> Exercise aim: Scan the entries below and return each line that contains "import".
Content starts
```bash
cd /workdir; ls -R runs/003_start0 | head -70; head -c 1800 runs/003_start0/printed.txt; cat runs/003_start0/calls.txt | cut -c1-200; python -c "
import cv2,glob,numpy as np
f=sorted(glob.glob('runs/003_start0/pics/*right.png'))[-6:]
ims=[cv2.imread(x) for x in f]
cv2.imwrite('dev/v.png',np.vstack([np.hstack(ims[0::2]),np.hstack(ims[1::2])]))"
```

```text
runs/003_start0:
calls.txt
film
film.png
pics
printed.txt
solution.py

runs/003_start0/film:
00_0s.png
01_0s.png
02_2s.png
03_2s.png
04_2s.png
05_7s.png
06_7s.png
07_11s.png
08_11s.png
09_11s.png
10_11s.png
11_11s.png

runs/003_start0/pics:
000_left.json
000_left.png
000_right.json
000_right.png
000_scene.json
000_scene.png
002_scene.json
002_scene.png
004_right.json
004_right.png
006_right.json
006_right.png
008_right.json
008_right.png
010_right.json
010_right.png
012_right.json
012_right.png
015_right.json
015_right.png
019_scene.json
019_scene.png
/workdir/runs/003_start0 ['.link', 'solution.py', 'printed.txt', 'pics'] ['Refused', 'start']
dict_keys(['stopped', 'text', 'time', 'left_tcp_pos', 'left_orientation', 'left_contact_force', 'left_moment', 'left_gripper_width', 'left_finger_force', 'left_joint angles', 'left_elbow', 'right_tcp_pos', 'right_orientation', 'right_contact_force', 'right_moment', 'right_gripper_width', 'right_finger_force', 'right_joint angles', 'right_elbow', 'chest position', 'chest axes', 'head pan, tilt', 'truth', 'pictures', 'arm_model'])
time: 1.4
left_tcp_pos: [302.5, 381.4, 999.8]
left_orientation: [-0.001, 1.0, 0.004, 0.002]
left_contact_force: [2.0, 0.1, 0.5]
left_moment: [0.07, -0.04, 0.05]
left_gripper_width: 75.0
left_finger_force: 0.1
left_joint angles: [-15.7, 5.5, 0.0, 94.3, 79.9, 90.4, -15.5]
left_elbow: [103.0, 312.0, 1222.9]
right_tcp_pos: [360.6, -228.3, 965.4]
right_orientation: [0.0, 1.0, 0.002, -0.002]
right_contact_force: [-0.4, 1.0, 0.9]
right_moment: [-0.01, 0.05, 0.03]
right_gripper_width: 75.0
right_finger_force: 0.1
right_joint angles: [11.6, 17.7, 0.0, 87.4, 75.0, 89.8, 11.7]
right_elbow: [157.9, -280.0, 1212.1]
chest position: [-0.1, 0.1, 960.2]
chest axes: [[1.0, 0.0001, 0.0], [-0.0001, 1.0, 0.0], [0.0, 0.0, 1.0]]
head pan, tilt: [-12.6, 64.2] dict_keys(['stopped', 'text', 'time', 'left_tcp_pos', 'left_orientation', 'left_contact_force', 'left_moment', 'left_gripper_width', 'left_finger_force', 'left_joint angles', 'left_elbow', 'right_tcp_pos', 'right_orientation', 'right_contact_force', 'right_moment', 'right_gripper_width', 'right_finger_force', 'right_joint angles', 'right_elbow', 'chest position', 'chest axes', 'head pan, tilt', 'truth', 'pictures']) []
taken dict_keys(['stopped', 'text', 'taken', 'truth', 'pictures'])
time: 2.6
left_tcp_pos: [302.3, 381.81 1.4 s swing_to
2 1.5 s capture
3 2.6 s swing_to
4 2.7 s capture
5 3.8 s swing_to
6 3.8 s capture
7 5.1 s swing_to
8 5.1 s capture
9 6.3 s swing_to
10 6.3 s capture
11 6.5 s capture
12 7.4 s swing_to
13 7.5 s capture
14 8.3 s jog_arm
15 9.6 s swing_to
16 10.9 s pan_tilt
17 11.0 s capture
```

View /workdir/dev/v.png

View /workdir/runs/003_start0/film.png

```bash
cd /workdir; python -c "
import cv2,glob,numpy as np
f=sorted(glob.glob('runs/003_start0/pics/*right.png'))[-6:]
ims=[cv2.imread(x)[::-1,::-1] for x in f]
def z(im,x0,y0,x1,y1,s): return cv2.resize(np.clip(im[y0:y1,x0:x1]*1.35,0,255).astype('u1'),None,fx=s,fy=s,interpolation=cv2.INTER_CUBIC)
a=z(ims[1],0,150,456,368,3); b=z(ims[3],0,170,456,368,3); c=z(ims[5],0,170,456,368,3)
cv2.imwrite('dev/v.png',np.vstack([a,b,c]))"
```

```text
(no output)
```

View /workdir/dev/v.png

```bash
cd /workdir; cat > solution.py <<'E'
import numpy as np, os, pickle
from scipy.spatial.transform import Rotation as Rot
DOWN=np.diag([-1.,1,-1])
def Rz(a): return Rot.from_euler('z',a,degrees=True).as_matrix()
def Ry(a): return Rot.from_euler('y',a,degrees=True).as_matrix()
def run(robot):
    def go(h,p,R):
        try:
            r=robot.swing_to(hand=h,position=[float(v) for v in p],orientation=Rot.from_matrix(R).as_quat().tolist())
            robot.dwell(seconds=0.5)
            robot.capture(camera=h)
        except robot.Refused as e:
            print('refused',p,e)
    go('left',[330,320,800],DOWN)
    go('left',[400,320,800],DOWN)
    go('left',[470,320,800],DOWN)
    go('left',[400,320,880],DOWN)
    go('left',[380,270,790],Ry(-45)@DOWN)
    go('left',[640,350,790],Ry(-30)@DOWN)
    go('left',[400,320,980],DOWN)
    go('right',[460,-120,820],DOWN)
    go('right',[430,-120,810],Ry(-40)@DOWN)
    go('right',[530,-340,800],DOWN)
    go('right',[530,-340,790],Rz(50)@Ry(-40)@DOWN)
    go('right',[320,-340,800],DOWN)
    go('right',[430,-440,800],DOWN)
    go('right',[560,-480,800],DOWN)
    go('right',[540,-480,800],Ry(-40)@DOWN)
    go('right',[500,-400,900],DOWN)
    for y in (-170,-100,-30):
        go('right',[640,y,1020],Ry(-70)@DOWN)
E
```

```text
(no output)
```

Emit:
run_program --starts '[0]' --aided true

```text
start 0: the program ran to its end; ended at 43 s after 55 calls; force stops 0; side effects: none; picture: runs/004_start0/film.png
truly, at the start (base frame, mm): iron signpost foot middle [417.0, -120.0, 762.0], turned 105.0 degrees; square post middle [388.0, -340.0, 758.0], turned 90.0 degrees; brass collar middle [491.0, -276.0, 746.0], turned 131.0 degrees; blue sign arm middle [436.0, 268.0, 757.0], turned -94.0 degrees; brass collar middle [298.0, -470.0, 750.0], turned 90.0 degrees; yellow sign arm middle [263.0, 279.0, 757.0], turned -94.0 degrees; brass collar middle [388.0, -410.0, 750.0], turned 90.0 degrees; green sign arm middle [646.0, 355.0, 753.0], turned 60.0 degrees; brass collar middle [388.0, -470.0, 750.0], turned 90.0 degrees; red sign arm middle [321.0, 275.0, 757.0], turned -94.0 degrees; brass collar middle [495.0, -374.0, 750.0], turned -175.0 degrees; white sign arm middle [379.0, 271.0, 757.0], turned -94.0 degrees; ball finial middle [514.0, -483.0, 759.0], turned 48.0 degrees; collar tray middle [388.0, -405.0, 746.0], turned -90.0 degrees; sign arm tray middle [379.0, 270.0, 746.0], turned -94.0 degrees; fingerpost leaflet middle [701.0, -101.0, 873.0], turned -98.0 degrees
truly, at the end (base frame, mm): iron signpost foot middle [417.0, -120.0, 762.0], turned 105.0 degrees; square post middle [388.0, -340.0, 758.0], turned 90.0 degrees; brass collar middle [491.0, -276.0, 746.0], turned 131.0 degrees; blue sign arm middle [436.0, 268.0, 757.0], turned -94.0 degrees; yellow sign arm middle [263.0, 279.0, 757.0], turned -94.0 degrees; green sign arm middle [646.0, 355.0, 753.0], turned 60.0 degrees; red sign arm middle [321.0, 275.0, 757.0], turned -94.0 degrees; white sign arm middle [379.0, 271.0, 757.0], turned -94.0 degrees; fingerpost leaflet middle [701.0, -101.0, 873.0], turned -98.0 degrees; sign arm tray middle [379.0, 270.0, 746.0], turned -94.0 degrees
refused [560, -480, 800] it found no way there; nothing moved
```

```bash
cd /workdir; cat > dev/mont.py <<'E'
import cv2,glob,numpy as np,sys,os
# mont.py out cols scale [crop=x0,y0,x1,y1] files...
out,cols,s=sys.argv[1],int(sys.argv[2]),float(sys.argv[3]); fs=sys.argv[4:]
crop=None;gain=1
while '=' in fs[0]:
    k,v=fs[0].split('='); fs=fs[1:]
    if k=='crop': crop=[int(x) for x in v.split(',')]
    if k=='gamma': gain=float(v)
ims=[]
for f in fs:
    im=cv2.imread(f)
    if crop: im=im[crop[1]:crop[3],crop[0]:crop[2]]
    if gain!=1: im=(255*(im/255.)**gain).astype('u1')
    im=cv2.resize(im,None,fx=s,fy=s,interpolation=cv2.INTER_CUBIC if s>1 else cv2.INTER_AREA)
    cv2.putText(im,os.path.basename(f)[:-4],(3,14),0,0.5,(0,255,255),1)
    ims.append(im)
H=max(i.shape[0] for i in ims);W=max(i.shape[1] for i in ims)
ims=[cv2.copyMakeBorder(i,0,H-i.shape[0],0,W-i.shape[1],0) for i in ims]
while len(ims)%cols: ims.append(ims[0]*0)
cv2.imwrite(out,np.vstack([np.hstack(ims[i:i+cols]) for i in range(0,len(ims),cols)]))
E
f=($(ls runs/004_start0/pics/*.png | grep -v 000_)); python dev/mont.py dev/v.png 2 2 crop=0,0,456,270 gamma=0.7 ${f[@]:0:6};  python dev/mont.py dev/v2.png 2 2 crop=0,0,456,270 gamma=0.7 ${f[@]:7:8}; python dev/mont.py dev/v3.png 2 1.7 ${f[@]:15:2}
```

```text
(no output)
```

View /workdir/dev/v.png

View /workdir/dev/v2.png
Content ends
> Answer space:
import cv2,glob,numpy as np
import cv2,glob,numpy as np
import numpy as np, os, pickle
from scipy.spatial.transform import Rotation as Rot
import cv2,glob,numpy as np,sys,os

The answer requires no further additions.